Tablets always mean troubles – in the laboratory, in the real life, even in the film "Limitless." Cons, in fact, are unavoidable: a drug can affect a particular cognitive function at the cost of harm to other functions. To improve one of the elements of cognitive activity, it is necessary to provide resources that would otherwise be available for other of its elements.
"Enduring focusing leaves a trace," says Sarter, "at this, one does not only notice minor details, which may be very important, but also activates the corresponding internal process – along with the narrowing of the scope of attention, the range and scope of associations that can participate in thinking activity reduces, too".

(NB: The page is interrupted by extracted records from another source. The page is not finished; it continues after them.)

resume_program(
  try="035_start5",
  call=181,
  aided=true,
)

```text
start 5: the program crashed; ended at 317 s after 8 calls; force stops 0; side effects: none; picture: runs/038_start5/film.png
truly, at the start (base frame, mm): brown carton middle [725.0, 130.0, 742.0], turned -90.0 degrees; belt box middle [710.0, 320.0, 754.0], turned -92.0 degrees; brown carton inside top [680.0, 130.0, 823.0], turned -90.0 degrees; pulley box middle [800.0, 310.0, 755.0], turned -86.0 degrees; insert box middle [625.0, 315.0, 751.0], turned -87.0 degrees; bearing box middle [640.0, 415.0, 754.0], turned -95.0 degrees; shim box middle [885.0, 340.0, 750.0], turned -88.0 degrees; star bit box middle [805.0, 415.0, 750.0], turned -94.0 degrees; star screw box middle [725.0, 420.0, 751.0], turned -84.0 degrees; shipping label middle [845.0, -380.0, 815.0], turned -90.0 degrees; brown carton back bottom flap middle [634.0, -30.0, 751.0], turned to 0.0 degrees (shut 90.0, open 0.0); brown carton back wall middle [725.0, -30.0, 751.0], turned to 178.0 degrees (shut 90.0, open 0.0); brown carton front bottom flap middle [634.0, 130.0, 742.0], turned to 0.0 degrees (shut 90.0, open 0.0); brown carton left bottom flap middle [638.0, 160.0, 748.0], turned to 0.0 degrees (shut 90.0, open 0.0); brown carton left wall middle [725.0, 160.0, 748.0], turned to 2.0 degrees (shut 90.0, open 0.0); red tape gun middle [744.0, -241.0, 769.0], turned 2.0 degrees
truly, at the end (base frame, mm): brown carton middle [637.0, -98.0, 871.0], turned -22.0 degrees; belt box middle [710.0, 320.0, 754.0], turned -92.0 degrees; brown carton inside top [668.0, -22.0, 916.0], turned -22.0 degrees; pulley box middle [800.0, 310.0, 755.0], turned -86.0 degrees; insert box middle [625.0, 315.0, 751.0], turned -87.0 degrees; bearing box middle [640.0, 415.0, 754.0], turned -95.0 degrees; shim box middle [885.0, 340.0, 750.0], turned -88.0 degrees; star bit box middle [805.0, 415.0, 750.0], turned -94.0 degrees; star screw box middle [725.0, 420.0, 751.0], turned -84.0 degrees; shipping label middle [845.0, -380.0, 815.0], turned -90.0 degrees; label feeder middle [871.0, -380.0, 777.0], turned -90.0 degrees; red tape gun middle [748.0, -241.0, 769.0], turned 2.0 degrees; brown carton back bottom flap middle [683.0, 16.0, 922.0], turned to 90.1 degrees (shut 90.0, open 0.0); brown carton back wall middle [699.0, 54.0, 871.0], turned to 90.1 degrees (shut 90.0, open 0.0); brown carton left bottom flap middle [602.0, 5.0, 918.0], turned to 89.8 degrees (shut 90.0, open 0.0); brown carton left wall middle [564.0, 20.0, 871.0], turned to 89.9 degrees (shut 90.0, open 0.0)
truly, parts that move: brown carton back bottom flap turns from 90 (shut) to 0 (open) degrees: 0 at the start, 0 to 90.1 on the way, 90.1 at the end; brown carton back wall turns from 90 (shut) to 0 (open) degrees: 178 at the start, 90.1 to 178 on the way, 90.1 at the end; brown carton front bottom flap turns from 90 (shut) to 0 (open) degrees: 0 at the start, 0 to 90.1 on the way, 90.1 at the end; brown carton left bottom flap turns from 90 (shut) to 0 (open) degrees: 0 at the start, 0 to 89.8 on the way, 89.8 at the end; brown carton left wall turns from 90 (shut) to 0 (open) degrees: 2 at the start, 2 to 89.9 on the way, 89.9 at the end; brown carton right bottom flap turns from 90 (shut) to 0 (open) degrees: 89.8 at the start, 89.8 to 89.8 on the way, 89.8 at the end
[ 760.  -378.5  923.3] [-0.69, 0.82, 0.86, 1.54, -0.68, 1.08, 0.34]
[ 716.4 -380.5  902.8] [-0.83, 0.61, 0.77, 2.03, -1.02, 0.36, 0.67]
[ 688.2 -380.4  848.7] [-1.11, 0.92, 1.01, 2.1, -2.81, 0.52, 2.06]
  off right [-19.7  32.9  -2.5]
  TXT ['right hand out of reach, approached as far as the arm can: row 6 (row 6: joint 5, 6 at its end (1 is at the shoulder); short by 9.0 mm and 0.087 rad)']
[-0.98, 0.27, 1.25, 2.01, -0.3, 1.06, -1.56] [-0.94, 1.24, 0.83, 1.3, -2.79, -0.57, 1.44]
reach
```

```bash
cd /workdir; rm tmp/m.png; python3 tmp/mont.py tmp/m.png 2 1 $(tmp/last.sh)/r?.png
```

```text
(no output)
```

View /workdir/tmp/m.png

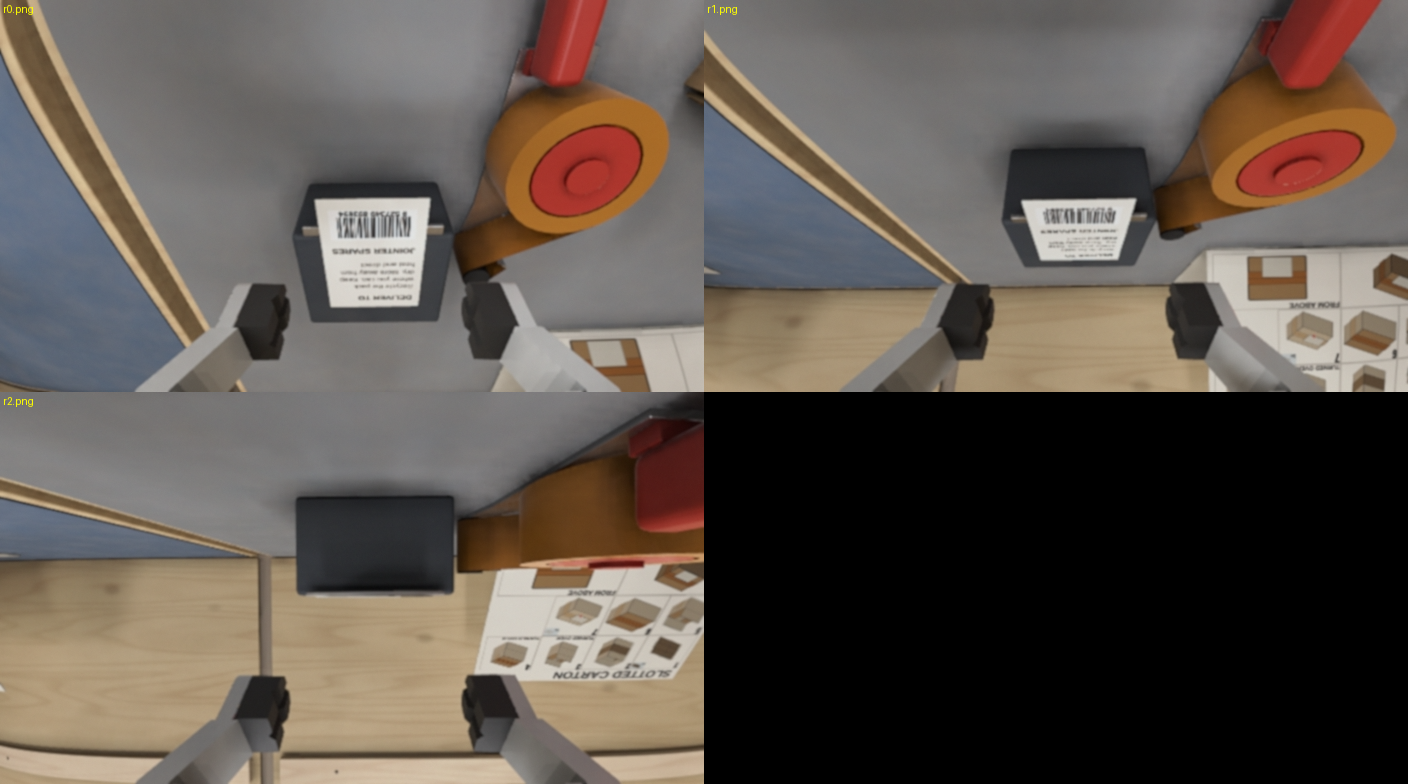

In many circumstances, this may not be justified. But for those who do not need to reflect on the meaning of life, for example, air traffic controllers, the technique of focusing attention can be useful.
Forecast for the Future
So, is there the future of drugs that stimulate mental activity? Some scientists express optimistic judgments. Gary Lynch, a professor at the UCSF School of Medicine in Irvine, USA, argues that recent advances in neurology have cleared the way for an "intellectual" development of drugs aimed at specific biological functions of the brain. In his opinion, "the solution to the problem of improving memory is not far off, "although it is very difficult to predict the prospects for improving other types of mental activity ... It seems to me that this is inevitable, but when – that is the question."
Speaking of the near future, Lynch points out the agents directed at nicotinic receptors (molecules that affect the receptors of neurotransmitters under the influence of nicotine) as potential new stimulants of mental activity. Sarter agrees: a class of substances called agonists of nicotinic receptors ?4?2 * appears to have an effect on mechanisms that control attention. Among all known substances at the moment, they, in his opinion, "meet the criteria for a real impact on the cognitive process" at best.
However, Sartre is skeptical about the prospect of creating a medicinal product based on such substances. According to him, the pharmaceutical industry loses interest in drugs that improve mental performance, "because these drugs are prescribed less often, and it is this segment of the market that stimulates research and development." Pharmaceutical companies did not consider even the market for the treatment of attention deficit and hyperactivity disorder in the adult quite large and attractive."
In a note published in 2002, Rose writes that once, piracetam as the drug for improving mental performance was widely advertised. Piracetam still has its supporters, but today this name rather serves as a reminder that potentially effective medicines disappear as quickly as they appear. The only thing left for us is traditional methods.
"A lot of clinical studies have been done on a variety of substances and they did not work at all," says Sarter. Desperate to get results, pharmaceutical companies began to close up their research programs in the field of psychiatry. Traditional methods, for example, the synthesis of new molecules and the study of their effects on symptoms, seem to have exhausted themselves, and a new strategy based on genetics and the processes (taking place in the brain) studying looms large on the horizon.
Because of the dramatical change of strategy, humankind has to wait for new miracle drugs even longer – until all the new systems are debugged. At the same time, no one guarantees the result.